Women from India and Pakistan Appeal to our Governments to support Afghan women and protect their rights at the ‘intra Afghan talks in Doha so as to build a stable peace in Afghanistan and for all of us in the region.

We, women from India and Pakistan appeal to our governments seated as influential participant/observers around the crucial intra-Afghan peace talks in Doha to honour their national and international obligations and support Afghan women and their rights. Building sustainable peace demands inclusivity. The desires, hopes and hard-won rights of the women of Afghanistan as determined by them, need to be respected and safeguarded. They have the greatest stake in ensuring that peace endures. Peace with Afghan women incorporating their needs and perspectives is a necessity for a stable peace.

We women of India and Pakistan have a direct stake in durable peace with justice and respect for human rights in Afghanistan. Instability in Afghanistan will directly affect Pakistan and India: widen the space for extremists to misuse ethnic, religious and linguistic differences to create division and conflict within our countries and between our countries. Conflict and suppression of human rights will propel masses of people to flee across borders and produce humanitarian and human rights crisis in the region. Instability will recreate the conditions for geo-strategic global interests to exacerbate tensions in South Asia. Such escalation of tension and violence will lead to increasing militarisation our societies and economies and and challenge our democratic governance structures.
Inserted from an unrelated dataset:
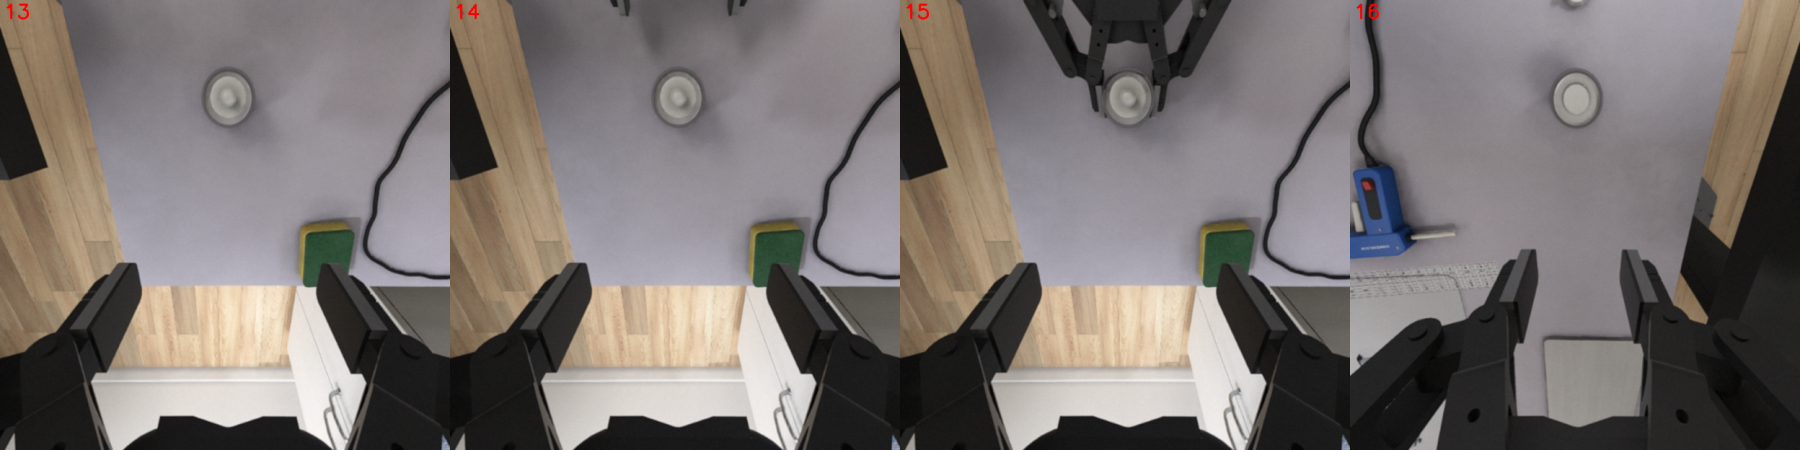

We share with our Afghan sisters the anxiety that these conditions will strengthen the already prevalent hyper masculine militarist (misogynist) patriarchal culture that is undermining respect for human rights and in particular women’s rights in the countries of the region. It is distorting our development priorities especially at a time when our countries are confronting the unprecedented public health crisis of the Covid 19 pandemic. We women recognise the value and imperative of working regionally across borders for the rights based development of our region but intensifying conflict and instability will destroy that possibility and necessity.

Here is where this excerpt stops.